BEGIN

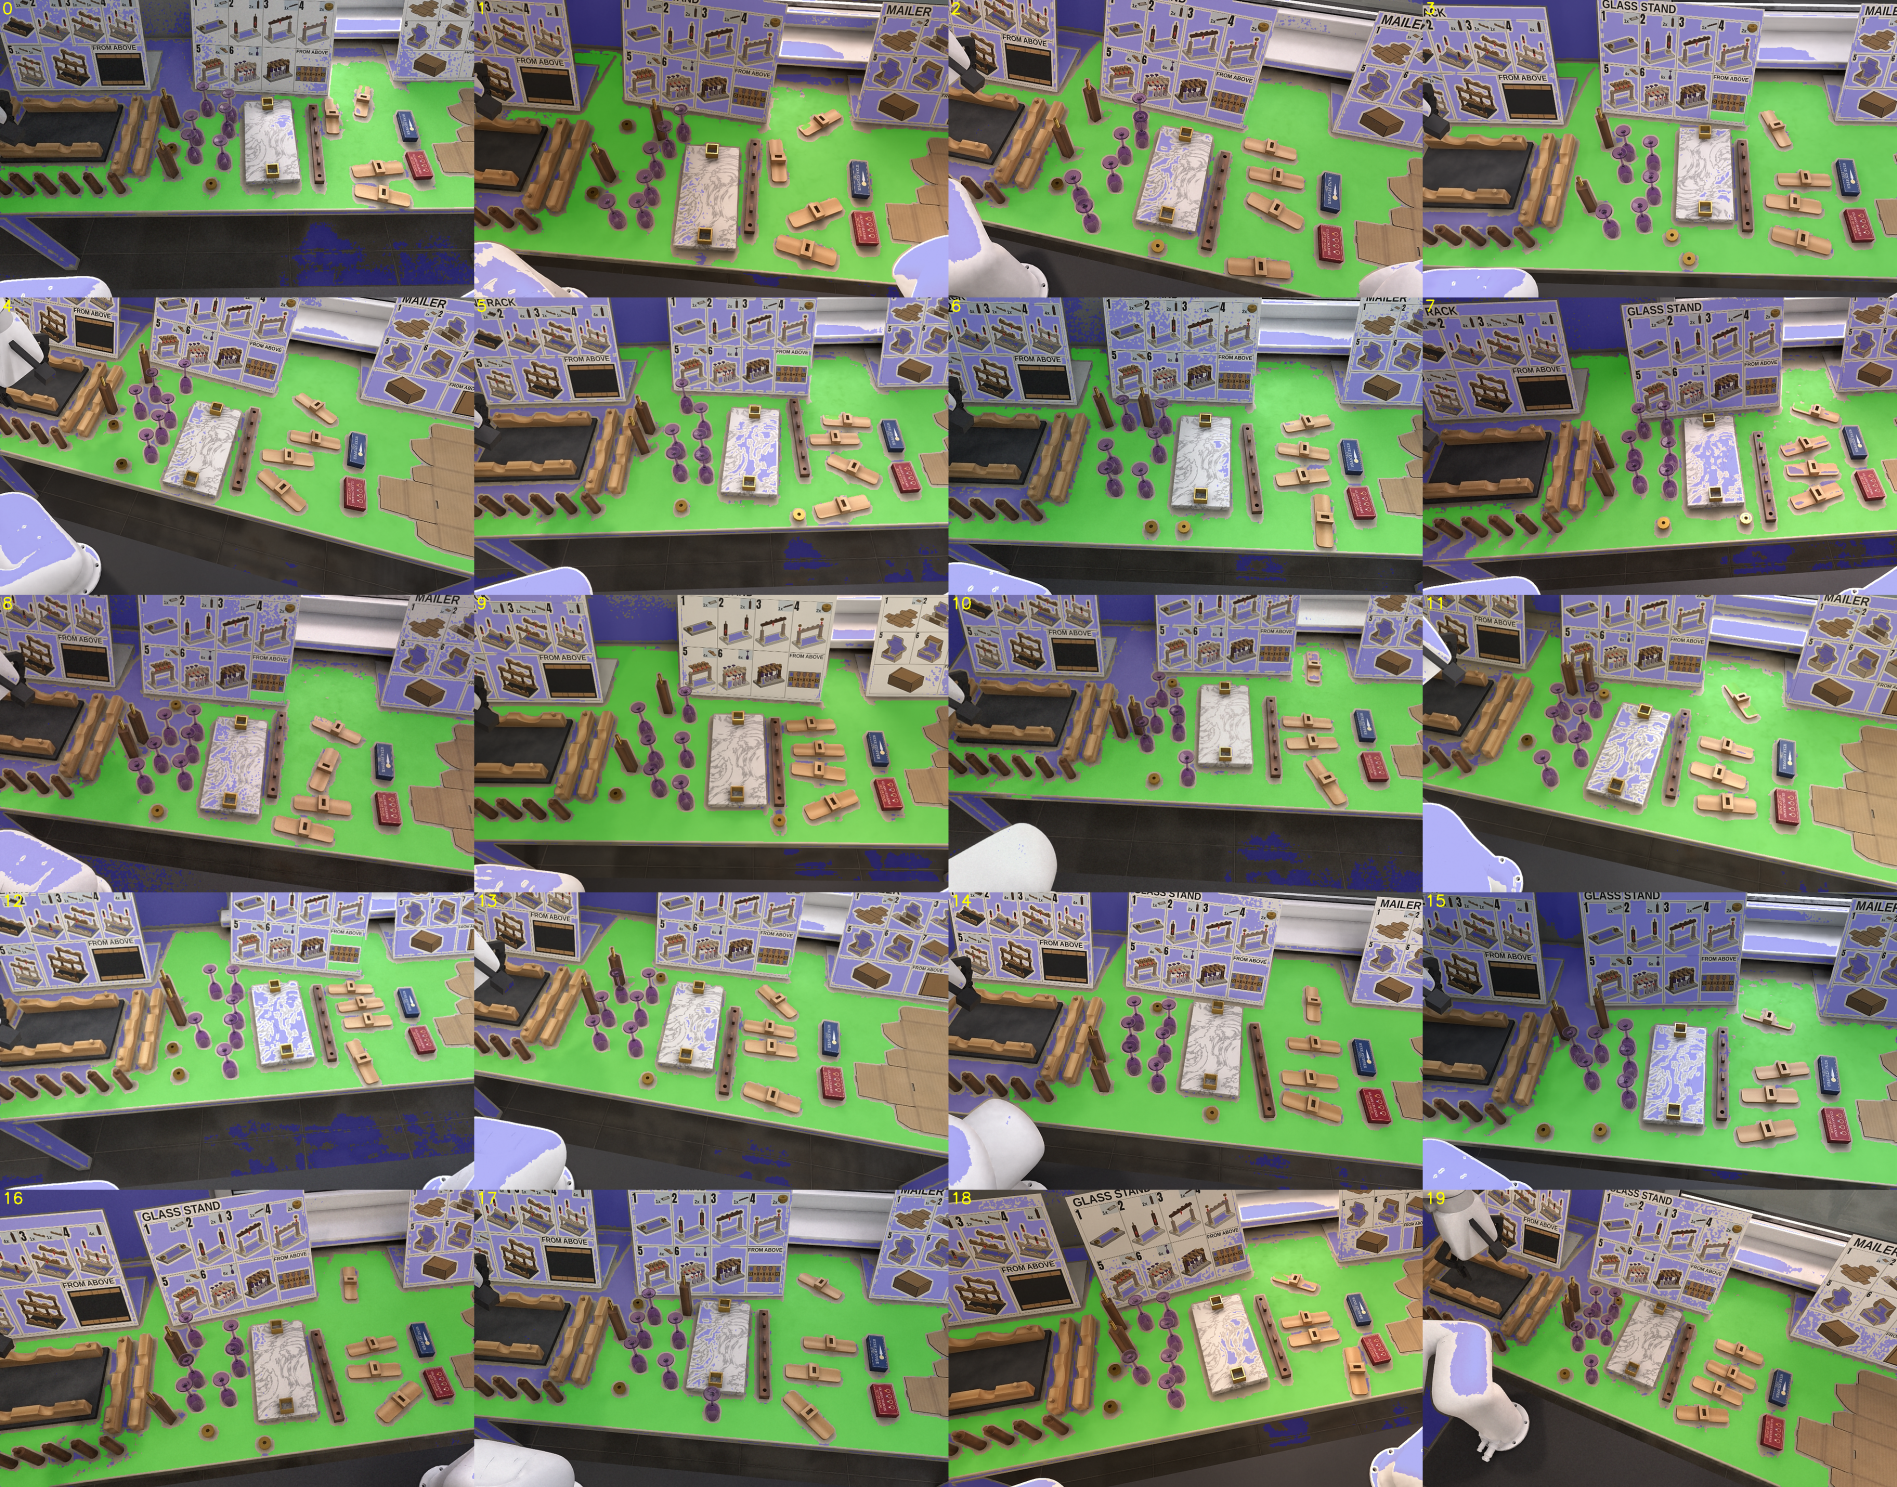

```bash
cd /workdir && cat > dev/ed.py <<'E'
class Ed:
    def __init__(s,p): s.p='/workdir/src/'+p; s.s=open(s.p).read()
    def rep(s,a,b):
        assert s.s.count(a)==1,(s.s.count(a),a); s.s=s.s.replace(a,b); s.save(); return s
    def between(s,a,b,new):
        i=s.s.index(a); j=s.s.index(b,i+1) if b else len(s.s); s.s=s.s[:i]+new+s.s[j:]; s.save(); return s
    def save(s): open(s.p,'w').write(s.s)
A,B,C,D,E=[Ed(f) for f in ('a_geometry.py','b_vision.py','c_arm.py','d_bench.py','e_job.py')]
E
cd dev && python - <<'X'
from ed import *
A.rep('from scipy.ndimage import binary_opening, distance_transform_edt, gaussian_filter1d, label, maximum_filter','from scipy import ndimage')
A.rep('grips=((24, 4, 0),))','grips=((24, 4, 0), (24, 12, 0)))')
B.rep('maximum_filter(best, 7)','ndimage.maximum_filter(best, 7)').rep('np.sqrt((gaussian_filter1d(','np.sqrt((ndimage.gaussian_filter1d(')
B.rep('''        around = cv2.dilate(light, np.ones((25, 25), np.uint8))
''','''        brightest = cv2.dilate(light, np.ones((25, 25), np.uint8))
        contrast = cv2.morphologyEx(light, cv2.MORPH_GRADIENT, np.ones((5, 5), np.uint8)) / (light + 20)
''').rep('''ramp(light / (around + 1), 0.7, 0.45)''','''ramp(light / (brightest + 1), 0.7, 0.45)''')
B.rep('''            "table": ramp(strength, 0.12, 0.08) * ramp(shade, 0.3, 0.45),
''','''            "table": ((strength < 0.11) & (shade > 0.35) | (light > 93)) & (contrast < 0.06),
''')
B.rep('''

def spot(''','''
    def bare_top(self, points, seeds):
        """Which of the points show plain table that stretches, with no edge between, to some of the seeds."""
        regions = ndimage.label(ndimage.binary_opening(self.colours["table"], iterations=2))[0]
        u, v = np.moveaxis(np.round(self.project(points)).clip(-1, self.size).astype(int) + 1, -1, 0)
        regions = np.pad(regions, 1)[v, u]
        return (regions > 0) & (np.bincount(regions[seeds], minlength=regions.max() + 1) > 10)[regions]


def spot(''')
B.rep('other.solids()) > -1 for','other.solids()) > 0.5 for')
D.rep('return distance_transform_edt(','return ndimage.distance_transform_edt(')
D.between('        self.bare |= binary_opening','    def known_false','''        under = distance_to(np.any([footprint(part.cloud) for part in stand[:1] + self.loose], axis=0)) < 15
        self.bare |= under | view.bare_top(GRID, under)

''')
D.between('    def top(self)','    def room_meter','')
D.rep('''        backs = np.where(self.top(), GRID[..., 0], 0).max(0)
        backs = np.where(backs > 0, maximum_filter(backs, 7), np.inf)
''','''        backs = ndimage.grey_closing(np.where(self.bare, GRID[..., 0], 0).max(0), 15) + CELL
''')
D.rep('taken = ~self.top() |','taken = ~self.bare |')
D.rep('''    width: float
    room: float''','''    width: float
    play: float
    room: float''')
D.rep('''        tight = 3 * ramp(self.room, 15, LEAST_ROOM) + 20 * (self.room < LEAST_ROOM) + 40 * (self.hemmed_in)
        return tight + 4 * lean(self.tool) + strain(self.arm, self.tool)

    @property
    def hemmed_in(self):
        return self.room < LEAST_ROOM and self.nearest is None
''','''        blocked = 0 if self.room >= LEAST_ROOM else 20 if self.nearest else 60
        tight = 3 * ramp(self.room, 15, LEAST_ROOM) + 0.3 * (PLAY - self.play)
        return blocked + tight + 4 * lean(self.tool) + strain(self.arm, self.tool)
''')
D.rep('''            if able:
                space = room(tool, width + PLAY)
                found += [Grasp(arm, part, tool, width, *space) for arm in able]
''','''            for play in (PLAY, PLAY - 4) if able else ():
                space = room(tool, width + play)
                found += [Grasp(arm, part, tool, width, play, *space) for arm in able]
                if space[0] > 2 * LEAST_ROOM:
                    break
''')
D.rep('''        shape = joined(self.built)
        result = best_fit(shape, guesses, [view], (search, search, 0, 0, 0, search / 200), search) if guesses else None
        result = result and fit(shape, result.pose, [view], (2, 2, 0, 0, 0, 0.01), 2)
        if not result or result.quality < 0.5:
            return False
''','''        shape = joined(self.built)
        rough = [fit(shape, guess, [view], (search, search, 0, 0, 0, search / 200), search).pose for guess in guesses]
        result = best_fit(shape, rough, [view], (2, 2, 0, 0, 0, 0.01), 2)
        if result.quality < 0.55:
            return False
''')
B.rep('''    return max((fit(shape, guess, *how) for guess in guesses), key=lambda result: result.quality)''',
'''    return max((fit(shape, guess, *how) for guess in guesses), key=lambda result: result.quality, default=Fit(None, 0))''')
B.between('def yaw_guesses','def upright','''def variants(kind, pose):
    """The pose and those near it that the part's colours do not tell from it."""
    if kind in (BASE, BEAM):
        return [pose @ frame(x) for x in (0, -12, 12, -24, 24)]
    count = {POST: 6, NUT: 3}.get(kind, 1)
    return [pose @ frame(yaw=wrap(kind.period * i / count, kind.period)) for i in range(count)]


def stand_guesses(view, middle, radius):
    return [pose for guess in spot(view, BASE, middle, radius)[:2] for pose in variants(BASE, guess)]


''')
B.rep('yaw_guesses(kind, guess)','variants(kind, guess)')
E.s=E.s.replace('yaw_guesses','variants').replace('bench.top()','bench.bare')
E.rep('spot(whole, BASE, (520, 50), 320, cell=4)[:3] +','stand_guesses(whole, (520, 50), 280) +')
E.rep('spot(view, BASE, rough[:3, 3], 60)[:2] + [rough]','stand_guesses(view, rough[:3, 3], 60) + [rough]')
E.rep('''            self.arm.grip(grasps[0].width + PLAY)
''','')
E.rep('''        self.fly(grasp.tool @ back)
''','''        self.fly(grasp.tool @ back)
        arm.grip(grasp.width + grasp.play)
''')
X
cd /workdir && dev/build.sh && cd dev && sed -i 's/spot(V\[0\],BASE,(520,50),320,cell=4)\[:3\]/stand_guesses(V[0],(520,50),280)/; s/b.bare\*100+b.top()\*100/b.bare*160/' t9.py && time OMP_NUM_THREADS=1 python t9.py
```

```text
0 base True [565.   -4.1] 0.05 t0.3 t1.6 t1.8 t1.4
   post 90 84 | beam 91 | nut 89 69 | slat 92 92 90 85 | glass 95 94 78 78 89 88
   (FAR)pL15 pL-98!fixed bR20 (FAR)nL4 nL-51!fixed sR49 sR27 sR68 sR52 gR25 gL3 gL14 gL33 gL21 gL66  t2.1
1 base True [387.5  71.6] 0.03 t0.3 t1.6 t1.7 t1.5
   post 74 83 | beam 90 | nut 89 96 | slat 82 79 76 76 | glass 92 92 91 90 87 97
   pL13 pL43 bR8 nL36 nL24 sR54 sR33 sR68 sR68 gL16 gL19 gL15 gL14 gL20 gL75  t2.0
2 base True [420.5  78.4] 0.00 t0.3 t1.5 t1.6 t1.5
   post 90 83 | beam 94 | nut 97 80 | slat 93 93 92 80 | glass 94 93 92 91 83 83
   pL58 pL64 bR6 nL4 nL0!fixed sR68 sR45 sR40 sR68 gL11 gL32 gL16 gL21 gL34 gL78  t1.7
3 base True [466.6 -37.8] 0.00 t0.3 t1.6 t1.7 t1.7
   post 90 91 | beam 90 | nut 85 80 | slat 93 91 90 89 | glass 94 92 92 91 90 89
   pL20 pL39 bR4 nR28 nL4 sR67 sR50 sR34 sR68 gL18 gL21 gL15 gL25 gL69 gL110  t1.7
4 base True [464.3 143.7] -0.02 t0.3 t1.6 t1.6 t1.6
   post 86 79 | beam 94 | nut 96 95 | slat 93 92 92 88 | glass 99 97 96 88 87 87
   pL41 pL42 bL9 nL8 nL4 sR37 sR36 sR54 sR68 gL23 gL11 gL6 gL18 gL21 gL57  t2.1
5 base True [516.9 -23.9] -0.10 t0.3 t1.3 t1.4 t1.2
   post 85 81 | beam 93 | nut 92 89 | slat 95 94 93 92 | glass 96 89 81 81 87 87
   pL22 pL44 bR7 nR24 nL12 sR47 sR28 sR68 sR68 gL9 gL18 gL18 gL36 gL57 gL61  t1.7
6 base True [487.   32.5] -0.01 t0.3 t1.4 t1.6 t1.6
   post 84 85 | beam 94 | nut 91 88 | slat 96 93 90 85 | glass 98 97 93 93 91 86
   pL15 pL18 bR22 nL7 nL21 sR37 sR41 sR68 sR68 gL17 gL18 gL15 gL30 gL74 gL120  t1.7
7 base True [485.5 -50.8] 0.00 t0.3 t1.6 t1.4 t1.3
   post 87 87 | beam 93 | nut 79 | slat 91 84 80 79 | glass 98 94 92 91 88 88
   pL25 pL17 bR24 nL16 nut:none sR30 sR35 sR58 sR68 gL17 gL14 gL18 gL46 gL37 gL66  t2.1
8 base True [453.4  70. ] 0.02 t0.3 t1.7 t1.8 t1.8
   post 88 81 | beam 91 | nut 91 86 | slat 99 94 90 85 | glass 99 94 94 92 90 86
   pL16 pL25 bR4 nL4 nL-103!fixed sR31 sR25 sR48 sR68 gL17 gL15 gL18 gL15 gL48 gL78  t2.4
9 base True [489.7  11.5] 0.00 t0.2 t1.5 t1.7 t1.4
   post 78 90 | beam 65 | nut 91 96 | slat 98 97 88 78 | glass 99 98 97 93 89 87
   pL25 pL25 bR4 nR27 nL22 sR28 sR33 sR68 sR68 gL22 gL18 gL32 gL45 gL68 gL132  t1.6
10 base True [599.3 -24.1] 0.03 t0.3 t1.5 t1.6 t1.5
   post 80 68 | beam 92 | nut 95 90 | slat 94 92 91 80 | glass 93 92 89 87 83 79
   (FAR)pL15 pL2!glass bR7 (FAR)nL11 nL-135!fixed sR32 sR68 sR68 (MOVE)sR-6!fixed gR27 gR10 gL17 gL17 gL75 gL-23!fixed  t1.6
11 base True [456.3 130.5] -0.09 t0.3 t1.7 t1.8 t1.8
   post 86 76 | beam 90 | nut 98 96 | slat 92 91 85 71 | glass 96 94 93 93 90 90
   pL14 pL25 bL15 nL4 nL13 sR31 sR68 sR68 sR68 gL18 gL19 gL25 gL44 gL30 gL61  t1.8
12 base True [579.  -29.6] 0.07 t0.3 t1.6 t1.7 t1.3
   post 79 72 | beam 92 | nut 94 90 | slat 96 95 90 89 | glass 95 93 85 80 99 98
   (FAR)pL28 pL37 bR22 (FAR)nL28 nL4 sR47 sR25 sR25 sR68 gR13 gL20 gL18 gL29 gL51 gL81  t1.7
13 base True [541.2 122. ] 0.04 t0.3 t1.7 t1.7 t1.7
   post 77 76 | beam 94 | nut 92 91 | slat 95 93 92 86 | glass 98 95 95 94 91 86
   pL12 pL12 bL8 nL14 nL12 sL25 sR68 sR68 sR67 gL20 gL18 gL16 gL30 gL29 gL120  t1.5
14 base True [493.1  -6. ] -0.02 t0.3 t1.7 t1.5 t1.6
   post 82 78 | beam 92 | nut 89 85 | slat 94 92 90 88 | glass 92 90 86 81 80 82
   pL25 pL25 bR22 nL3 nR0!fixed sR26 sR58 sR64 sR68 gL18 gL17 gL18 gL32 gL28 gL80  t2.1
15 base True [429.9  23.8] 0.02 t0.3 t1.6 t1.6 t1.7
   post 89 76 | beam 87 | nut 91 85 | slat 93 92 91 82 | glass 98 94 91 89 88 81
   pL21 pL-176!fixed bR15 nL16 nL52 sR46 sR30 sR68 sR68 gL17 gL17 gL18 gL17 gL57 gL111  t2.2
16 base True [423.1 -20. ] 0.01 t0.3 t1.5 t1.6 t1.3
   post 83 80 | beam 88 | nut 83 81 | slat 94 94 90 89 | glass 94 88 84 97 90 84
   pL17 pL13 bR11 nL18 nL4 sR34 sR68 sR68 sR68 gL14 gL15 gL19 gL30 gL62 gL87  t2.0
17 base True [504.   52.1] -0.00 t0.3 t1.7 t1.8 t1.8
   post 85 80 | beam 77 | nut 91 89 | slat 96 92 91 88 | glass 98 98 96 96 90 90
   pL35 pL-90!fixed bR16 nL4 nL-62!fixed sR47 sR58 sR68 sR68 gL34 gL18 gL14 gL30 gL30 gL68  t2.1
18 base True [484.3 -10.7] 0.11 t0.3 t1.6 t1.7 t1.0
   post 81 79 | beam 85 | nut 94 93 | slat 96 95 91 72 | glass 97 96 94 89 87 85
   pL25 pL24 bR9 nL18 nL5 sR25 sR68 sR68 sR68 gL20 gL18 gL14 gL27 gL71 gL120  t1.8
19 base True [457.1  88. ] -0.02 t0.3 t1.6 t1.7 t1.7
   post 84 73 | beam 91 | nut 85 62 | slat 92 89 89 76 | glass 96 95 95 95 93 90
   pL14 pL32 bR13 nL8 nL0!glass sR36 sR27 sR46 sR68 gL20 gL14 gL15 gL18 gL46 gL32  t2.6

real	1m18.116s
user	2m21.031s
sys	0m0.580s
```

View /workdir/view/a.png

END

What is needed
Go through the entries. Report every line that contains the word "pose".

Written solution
        result = result and fit(shape, result.pose, [view], (2, 2, 0, 0, 0, 0.01), 2)
        rough = [fit(shape, guess, [view], (search, search, 0, 0, 0, search / 200), search).pose for guess in guesses]
B.between('def yaw_guesses','def upright','''def variants(kind, pose):
    """The pose and those near it that the part's colours do not tell from it."""
        return [pose @ frame(x) for x in (0, -12, 12, -24, 24)]
    return [pose @ frame(yaw=wrap(kind.period * i / count, kind.period)) for i in range(count)]
    return [pose for guess in spot(view, BASE, middle, radius)[:2] for pose in variants(BASE, guess)]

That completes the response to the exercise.